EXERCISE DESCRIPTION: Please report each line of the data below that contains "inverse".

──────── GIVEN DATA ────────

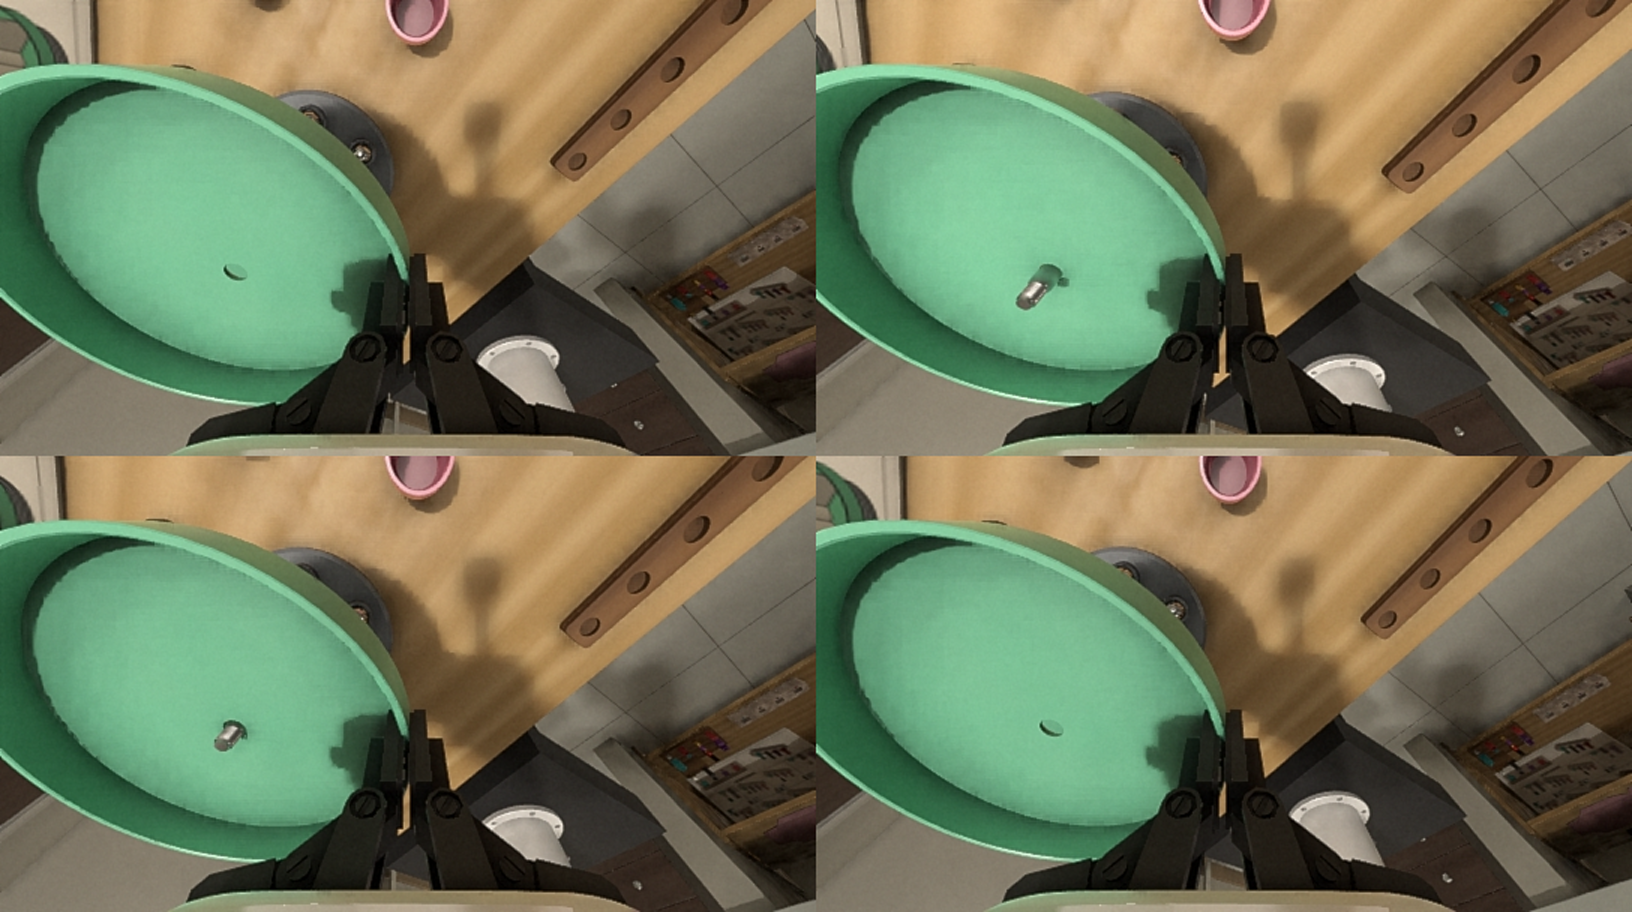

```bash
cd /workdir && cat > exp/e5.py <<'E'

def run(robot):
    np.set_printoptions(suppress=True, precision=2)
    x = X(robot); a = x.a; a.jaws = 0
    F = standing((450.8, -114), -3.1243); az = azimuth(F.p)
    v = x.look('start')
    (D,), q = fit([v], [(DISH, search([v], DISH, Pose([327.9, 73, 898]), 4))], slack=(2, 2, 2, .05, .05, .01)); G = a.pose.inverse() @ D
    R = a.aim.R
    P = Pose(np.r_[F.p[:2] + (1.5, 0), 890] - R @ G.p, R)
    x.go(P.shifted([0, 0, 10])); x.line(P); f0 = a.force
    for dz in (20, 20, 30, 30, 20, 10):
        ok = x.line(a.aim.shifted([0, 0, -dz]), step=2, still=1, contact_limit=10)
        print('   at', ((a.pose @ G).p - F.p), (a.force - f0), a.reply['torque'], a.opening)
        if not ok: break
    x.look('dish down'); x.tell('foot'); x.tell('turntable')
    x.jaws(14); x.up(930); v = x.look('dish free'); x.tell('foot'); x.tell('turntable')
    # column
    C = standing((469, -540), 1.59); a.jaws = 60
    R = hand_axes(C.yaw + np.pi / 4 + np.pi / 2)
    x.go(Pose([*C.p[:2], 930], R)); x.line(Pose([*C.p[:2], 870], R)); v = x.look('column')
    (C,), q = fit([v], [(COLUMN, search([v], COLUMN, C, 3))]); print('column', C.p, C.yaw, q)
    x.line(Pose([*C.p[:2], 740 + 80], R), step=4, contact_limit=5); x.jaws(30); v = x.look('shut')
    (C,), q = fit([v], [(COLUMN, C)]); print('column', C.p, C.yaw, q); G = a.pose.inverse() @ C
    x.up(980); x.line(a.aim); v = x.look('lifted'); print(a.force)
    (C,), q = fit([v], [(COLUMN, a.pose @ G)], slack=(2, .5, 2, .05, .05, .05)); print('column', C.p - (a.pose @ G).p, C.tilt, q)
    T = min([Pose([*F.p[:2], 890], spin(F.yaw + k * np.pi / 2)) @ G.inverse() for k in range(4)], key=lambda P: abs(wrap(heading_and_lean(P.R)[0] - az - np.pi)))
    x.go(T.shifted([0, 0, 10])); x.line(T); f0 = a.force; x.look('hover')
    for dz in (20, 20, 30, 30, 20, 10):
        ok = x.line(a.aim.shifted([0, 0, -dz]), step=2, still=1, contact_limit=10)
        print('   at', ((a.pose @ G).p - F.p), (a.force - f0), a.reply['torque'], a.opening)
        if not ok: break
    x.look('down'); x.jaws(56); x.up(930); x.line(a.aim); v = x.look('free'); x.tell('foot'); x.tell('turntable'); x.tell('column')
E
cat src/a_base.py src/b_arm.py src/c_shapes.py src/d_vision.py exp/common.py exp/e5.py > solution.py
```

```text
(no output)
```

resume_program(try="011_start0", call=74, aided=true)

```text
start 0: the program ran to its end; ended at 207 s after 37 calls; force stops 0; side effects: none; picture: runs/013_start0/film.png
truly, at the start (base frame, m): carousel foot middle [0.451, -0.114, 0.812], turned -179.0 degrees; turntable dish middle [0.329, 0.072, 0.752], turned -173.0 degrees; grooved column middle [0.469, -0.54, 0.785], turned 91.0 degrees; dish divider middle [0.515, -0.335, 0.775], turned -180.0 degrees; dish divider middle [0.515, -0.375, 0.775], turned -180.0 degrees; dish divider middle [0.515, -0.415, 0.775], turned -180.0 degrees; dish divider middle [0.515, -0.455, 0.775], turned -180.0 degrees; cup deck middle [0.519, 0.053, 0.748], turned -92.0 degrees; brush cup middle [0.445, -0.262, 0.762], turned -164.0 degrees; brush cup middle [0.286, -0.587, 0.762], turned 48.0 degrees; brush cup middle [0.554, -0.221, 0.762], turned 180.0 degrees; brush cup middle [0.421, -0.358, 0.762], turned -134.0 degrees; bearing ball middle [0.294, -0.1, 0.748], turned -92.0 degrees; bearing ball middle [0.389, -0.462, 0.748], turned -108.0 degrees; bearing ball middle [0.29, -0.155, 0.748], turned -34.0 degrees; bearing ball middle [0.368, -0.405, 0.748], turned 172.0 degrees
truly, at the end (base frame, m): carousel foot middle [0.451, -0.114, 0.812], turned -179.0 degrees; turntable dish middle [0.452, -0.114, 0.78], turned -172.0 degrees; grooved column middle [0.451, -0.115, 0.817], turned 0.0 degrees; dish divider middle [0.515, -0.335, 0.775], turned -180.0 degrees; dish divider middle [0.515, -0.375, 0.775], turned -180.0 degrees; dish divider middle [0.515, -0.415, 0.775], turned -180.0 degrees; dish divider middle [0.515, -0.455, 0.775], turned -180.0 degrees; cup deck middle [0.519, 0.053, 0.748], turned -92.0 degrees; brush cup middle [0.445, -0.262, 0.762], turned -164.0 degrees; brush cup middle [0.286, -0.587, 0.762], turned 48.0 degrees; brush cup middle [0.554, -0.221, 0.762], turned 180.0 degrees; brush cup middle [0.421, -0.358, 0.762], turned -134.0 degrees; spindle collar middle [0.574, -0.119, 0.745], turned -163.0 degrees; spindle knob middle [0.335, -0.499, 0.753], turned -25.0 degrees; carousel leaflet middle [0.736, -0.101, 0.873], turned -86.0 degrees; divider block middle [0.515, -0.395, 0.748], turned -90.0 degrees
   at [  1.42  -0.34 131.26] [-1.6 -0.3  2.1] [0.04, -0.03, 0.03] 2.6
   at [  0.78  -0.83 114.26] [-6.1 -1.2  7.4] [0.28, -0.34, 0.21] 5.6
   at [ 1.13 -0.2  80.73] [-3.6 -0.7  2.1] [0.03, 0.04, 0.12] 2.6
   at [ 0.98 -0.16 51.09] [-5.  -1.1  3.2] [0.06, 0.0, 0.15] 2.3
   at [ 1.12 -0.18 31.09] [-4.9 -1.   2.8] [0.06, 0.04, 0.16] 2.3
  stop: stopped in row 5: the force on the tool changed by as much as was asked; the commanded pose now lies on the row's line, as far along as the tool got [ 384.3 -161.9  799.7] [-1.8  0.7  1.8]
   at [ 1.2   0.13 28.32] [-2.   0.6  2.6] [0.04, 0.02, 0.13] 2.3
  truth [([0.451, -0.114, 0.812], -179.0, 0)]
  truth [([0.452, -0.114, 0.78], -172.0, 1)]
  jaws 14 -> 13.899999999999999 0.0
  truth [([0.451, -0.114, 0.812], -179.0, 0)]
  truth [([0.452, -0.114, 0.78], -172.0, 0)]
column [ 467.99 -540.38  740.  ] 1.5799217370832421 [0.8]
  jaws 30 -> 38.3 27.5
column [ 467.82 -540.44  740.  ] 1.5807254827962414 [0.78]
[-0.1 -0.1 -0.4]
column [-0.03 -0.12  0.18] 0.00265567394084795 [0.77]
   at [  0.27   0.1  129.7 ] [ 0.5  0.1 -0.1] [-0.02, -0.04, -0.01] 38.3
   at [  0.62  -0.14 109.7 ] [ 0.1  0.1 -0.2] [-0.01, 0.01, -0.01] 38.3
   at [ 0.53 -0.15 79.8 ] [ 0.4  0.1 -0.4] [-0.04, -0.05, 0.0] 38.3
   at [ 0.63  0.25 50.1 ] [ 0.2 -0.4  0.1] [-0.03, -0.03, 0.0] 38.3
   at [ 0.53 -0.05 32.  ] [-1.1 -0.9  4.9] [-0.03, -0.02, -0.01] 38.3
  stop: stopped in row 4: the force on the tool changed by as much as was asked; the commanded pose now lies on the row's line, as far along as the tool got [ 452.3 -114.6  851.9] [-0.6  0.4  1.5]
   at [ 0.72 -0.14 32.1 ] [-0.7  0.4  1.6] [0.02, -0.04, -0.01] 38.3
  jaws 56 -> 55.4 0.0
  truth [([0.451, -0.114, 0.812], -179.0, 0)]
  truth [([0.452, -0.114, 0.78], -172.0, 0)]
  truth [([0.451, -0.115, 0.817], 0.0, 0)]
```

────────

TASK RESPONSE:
    (D,), q = fit([v], [(DISH, search([v], DISH, Pose([327.9, 73, 898]), 4))], slack=(2, 2, 2, .05, .05, .01)); G = a.pose.inverse() @ D
    (C,), q = fit([v], [(COLUMN, C)]); print('column', C.p, C.yaw, q); G = a.pose.inverse() @ C
    T = min([Pose([*F.p[:2], 890], spin(F.yaw + k * np.pi / 2)) @ G.inverse() for k in range(4)], key=lambda P: abs(wrap(heading_and_lean(P.R)[0] - az - np.pi)))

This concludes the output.